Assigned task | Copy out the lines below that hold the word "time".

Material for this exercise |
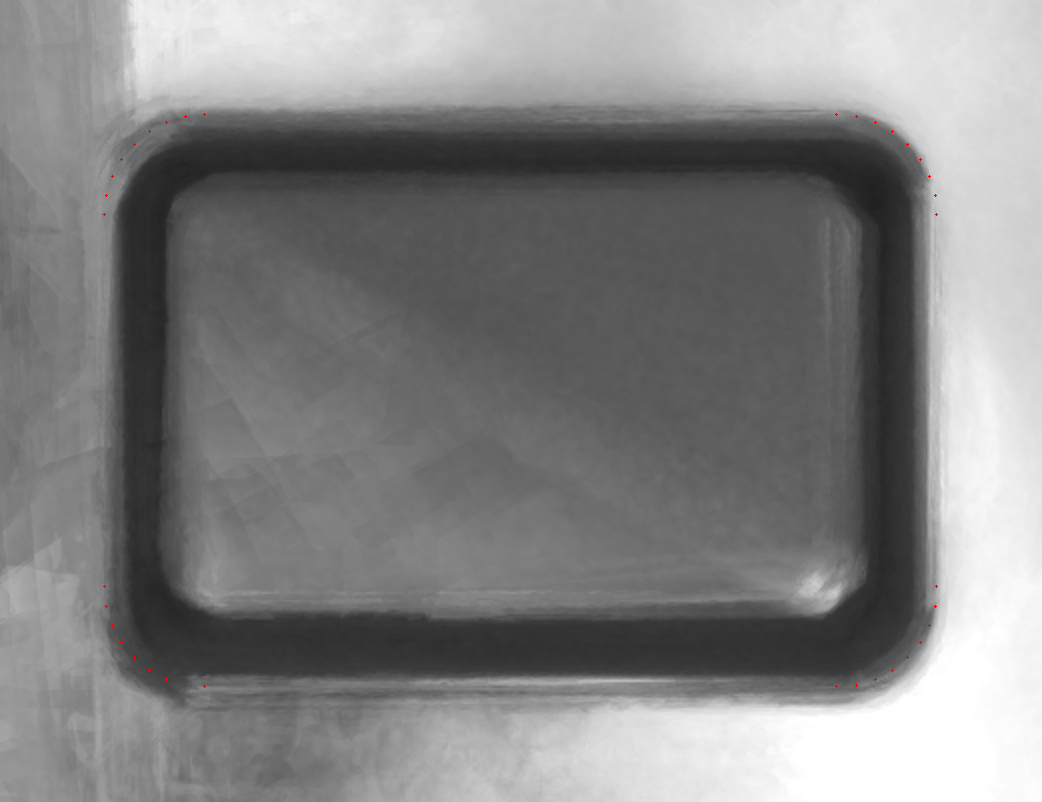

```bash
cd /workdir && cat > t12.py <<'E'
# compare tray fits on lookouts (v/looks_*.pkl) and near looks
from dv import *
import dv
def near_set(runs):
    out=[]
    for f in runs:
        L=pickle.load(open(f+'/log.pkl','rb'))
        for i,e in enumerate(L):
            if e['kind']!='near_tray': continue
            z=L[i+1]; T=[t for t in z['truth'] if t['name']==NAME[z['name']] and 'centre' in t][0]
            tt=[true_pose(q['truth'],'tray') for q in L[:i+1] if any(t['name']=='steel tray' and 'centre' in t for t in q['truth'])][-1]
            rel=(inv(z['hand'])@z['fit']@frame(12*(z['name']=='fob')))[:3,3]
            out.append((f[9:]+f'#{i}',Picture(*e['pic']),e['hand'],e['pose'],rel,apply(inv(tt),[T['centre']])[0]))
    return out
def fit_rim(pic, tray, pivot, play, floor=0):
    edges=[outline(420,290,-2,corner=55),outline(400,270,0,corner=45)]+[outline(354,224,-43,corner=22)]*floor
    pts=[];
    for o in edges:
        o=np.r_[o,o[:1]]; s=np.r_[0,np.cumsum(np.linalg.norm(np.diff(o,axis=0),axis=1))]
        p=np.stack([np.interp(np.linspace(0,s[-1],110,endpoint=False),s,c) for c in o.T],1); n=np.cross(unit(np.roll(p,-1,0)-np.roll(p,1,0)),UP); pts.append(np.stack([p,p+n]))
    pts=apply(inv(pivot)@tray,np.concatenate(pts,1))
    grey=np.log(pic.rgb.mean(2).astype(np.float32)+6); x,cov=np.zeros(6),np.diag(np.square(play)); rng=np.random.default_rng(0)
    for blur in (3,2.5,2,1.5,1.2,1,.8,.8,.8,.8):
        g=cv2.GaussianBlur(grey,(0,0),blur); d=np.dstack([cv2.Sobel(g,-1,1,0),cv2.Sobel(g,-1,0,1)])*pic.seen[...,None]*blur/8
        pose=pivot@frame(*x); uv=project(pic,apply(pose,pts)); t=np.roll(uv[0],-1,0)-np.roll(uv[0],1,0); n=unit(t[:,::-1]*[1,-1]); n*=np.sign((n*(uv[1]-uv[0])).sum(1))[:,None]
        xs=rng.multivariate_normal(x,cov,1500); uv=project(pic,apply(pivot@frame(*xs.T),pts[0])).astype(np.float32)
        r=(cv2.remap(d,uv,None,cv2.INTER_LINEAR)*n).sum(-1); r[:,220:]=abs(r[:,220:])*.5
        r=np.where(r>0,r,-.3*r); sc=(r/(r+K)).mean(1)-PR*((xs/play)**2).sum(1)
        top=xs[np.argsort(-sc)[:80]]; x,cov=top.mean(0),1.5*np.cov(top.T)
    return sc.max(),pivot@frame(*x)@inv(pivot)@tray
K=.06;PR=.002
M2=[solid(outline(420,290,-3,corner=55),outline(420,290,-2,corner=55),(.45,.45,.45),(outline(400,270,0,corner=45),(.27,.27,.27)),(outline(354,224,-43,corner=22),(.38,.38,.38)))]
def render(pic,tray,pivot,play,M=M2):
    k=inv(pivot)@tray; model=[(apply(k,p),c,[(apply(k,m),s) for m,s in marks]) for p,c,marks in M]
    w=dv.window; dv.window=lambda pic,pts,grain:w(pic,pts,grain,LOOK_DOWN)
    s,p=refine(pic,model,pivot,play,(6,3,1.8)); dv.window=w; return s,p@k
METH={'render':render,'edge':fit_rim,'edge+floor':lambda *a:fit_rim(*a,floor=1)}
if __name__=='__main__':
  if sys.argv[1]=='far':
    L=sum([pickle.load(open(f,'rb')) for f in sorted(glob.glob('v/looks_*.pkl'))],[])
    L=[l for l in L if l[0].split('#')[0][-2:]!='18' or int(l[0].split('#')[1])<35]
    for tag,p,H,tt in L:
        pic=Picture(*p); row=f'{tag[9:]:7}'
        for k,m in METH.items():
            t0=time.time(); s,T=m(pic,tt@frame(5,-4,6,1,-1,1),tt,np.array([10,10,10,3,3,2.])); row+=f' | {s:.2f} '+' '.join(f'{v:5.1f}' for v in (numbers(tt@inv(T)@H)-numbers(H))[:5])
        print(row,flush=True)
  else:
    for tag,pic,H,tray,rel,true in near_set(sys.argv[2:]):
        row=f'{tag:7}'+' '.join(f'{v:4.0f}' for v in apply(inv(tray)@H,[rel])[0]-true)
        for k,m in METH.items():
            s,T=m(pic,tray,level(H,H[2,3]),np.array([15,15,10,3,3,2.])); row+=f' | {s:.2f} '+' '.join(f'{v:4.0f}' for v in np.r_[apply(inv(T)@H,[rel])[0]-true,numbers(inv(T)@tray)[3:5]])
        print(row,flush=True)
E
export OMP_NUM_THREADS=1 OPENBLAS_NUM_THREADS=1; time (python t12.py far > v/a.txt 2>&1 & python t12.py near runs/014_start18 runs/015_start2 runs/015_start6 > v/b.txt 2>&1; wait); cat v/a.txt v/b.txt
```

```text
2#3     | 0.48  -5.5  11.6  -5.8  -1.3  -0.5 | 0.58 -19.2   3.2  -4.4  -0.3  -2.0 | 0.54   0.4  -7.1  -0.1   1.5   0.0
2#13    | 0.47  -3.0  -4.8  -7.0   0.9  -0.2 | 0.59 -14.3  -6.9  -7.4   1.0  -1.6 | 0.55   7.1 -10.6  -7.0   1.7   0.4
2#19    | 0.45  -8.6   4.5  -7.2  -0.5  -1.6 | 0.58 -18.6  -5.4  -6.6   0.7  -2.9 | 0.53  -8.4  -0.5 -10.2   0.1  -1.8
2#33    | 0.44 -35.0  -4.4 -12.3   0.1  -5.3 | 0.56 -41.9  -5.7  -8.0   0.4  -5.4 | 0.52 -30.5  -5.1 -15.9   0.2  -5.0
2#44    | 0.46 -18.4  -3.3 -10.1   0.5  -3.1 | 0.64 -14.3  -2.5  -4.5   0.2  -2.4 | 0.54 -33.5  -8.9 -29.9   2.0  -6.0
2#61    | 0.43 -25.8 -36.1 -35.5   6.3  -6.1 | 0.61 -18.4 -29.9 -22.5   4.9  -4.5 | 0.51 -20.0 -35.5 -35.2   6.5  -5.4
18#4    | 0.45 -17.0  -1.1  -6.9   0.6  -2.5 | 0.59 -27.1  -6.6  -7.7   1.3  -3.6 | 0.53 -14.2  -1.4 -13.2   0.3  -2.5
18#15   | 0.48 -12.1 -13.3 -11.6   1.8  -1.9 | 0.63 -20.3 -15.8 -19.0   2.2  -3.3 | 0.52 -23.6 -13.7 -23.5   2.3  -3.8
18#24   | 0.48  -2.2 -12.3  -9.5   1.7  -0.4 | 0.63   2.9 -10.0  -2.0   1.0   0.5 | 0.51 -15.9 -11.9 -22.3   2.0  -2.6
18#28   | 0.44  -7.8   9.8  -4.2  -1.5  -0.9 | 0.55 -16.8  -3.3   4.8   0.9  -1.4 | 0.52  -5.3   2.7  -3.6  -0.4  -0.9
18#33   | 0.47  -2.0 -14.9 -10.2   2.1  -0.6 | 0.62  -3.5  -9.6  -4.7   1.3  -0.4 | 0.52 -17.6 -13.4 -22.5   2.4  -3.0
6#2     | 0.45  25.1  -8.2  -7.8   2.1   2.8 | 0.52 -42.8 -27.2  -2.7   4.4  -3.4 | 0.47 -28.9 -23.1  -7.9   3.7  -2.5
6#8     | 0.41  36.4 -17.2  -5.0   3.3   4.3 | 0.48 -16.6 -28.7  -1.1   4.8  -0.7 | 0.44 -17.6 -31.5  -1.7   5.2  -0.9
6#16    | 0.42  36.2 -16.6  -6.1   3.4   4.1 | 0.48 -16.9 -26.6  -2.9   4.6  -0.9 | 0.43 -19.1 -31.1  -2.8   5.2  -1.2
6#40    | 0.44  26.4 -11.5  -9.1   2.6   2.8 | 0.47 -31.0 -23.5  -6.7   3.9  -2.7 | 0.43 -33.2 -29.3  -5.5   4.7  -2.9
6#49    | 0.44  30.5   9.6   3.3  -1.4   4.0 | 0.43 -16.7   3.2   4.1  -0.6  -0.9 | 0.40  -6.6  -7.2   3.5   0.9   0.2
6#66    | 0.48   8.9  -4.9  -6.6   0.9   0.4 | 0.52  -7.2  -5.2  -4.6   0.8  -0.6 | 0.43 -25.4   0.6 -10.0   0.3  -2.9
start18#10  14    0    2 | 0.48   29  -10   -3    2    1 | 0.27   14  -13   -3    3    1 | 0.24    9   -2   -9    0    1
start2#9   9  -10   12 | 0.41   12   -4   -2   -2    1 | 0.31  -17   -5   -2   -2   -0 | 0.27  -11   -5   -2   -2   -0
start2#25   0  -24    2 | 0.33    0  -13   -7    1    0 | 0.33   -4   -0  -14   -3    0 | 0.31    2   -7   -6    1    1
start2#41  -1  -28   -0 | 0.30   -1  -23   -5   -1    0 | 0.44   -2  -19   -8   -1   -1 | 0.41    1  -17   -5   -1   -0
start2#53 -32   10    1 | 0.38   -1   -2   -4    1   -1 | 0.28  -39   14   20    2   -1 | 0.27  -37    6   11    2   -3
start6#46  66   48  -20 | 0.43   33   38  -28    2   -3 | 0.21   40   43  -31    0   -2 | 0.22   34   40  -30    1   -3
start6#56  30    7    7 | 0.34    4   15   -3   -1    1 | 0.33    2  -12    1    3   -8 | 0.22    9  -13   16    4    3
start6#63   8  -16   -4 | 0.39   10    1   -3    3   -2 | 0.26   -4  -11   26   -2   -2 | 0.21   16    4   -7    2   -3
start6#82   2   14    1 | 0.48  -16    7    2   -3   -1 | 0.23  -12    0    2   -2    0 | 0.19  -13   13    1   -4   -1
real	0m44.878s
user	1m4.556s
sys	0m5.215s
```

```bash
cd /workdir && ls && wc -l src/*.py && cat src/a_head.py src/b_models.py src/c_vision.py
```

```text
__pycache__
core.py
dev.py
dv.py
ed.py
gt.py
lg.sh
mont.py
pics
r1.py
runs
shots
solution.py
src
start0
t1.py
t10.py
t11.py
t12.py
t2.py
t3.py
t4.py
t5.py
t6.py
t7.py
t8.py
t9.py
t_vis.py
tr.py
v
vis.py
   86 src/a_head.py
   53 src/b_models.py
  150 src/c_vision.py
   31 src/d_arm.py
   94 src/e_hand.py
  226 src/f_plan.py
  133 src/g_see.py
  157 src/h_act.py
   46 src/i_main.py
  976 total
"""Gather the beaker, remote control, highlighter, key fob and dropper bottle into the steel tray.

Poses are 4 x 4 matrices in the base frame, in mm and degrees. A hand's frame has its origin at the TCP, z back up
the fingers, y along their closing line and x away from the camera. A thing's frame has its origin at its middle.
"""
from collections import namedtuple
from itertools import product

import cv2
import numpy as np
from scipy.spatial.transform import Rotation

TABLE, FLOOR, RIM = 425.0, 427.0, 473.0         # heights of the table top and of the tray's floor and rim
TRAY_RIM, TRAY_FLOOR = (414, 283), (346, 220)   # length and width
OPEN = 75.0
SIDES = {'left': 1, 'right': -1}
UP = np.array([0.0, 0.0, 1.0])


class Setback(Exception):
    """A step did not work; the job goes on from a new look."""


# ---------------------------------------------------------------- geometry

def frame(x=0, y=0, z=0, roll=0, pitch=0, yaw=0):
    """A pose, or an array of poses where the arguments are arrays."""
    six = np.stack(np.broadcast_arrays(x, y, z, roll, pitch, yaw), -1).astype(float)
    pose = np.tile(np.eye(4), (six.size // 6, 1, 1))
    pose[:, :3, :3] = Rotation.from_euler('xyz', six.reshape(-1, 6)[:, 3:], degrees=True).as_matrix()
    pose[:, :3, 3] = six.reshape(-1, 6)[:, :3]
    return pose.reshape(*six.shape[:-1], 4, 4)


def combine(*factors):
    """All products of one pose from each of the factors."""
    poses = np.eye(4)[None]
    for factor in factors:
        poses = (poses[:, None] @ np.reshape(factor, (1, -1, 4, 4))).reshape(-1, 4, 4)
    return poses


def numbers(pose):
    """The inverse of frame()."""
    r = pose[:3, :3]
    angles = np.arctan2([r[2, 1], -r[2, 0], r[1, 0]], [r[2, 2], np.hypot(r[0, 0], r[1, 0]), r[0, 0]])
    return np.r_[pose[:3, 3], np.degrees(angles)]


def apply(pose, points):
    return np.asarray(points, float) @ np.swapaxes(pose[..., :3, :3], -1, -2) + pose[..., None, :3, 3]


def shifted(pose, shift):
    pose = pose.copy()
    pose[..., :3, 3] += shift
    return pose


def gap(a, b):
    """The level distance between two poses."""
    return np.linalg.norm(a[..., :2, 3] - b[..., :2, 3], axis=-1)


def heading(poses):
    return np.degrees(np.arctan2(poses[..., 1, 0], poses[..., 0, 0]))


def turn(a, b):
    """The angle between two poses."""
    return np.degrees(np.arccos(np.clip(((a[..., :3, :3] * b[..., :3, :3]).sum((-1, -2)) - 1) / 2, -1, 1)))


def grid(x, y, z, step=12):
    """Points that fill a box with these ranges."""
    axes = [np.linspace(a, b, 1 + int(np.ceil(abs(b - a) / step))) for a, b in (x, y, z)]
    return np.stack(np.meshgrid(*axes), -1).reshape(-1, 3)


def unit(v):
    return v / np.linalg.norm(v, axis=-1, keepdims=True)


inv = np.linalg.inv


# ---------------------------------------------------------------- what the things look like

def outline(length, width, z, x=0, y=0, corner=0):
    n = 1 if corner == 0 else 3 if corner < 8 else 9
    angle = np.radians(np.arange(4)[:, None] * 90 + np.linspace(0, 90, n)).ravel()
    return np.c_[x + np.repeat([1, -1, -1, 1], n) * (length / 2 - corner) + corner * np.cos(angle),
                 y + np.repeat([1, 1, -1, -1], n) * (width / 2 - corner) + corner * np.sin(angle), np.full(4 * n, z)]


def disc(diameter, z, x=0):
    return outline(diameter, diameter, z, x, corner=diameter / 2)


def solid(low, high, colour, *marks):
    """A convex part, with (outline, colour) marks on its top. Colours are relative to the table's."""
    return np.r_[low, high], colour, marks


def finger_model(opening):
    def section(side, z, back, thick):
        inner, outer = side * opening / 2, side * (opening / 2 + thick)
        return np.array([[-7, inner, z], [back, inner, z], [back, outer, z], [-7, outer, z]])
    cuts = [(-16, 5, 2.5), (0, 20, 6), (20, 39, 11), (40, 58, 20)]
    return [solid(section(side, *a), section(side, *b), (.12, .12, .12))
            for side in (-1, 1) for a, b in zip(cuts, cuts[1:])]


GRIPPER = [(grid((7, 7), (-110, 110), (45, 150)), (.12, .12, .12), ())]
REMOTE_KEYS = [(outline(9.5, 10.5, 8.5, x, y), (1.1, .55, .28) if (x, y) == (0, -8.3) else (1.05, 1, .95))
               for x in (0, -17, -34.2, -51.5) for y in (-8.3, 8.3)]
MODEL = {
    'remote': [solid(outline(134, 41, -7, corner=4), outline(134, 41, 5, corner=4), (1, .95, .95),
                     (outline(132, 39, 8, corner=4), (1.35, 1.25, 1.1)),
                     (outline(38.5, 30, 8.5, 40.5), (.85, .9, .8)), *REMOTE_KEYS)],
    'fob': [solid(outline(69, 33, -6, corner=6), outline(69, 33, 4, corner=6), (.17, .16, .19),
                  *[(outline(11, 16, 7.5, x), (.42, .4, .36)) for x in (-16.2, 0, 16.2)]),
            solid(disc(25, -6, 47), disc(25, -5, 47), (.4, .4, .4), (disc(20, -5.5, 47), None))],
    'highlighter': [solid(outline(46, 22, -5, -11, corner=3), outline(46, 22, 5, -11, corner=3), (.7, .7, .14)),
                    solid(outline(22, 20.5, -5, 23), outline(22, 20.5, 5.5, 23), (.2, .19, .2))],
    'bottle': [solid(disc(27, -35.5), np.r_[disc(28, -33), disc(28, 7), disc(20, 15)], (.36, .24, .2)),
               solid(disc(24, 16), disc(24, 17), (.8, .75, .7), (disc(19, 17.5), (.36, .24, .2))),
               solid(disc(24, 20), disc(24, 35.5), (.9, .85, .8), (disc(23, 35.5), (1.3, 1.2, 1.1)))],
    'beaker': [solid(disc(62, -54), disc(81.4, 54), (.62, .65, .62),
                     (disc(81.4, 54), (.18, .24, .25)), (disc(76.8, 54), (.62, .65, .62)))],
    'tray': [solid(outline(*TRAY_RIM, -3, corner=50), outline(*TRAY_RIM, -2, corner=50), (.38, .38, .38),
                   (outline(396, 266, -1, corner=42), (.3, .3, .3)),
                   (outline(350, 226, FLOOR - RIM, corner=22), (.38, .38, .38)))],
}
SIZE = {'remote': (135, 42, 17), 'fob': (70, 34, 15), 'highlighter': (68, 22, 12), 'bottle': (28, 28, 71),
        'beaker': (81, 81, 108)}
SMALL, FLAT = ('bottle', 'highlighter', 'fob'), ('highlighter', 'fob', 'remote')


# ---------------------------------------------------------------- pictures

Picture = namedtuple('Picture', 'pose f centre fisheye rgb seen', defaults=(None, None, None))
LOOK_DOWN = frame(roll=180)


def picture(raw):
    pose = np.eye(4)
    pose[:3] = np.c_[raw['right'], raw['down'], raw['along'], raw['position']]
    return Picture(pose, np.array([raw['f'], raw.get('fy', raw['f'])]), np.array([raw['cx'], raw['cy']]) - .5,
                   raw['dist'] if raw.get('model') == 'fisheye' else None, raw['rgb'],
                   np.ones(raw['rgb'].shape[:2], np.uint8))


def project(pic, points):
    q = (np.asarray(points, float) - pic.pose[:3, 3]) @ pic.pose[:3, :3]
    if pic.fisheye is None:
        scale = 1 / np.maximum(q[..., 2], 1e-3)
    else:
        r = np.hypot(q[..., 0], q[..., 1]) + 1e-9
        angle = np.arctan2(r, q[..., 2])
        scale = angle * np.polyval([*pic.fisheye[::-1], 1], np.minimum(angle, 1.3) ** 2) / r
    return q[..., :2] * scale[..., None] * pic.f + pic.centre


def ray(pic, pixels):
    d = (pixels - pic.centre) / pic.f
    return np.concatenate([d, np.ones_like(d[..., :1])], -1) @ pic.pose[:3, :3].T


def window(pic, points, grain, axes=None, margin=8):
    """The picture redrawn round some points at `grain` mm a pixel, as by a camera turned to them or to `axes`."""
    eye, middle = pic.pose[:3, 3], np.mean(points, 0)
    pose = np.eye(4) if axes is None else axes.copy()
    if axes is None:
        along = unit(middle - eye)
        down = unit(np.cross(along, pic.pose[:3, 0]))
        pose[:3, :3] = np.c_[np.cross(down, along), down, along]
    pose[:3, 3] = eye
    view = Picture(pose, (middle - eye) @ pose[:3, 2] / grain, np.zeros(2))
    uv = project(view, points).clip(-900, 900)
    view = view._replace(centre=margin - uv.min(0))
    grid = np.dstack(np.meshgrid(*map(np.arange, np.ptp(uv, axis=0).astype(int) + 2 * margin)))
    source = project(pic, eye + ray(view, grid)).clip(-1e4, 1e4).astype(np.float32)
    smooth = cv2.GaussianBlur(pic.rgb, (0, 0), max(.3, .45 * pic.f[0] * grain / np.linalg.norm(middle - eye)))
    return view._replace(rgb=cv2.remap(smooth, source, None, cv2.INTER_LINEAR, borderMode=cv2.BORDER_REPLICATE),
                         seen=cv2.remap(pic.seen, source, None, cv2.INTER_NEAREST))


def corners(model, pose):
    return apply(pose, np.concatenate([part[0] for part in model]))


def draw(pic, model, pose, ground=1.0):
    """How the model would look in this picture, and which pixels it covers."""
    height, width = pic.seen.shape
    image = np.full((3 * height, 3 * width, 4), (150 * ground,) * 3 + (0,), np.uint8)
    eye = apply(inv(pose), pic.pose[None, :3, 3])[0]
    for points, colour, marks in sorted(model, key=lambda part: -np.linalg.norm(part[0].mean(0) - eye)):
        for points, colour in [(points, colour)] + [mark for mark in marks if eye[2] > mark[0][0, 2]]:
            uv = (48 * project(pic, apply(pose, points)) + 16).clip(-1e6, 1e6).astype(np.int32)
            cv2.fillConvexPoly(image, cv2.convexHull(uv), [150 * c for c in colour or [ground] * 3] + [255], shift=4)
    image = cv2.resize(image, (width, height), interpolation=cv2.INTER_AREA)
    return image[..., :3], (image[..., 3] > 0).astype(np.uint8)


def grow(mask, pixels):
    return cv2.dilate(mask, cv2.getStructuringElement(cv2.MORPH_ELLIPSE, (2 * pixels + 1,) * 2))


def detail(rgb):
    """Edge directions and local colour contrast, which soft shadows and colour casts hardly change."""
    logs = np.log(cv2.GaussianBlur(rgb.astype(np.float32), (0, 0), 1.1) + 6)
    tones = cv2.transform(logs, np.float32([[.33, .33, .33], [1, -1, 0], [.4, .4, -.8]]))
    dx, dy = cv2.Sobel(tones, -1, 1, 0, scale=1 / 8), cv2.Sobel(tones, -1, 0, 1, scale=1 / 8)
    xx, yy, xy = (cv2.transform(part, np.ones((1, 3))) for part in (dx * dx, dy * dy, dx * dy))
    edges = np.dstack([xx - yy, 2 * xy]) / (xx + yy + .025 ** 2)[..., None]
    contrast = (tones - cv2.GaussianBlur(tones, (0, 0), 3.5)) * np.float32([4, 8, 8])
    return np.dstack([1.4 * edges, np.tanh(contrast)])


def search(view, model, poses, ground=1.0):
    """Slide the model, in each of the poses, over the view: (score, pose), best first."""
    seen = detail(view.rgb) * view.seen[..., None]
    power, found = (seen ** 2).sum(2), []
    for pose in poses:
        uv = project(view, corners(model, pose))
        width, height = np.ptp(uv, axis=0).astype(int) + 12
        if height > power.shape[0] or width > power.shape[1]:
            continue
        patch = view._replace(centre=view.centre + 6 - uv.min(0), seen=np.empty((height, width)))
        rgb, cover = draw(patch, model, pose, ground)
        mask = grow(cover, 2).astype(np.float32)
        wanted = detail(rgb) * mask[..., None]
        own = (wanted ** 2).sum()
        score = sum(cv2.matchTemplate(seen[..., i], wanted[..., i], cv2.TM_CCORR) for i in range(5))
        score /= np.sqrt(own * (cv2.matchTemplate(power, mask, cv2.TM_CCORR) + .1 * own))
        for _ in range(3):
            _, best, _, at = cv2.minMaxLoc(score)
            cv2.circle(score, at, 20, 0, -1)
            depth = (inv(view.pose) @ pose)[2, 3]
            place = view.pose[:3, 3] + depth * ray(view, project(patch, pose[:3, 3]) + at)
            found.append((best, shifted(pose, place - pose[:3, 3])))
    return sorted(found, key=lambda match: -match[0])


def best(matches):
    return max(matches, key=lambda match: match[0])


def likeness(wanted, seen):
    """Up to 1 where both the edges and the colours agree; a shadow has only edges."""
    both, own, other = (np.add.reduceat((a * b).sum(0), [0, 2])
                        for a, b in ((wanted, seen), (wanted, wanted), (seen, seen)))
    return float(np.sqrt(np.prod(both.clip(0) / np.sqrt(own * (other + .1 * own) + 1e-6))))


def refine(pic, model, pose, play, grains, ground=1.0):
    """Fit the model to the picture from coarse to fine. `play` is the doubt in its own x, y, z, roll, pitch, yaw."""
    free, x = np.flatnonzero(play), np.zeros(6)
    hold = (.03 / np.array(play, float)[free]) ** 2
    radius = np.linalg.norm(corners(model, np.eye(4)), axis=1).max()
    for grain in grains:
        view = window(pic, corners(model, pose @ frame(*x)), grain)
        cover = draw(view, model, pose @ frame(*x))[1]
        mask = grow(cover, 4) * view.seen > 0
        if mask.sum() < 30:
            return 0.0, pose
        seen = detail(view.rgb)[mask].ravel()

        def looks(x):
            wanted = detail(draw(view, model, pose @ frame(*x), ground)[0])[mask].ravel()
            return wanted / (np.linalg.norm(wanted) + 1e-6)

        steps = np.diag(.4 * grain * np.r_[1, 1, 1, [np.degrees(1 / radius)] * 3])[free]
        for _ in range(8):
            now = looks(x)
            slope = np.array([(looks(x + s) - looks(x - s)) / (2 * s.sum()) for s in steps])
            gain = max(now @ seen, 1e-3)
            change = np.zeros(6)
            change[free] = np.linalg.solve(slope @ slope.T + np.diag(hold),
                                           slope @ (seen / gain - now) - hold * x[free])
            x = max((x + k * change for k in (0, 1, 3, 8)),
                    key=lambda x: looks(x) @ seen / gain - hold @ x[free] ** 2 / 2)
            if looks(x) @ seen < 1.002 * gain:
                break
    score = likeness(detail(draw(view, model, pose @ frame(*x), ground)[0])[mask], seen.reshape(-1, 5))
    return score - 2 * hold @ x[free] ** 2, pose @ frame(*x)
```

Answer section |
            t0=time.time(); s,T=m(pic,tt@frame(5,-4,6,1,-1,1),tt,np.array([10,10,10,3,3,2.])); row+=f' | {s:.2f} '+' '.join(f'{v:5.1f}' for v in (numbers(tt@inv(T)@H)-numbers(H))[:5])
export OMP_NUM_THREADS=1 OPENBLAS_NUM_THREADS=1; time (python t12.py far > v/a.txt 2>&1 & python t12.py near runs/014_start18 runs/015_start2 runs/015_start6 > v/b.txt 2>&1; wait); cat v/a.txt v/b.txt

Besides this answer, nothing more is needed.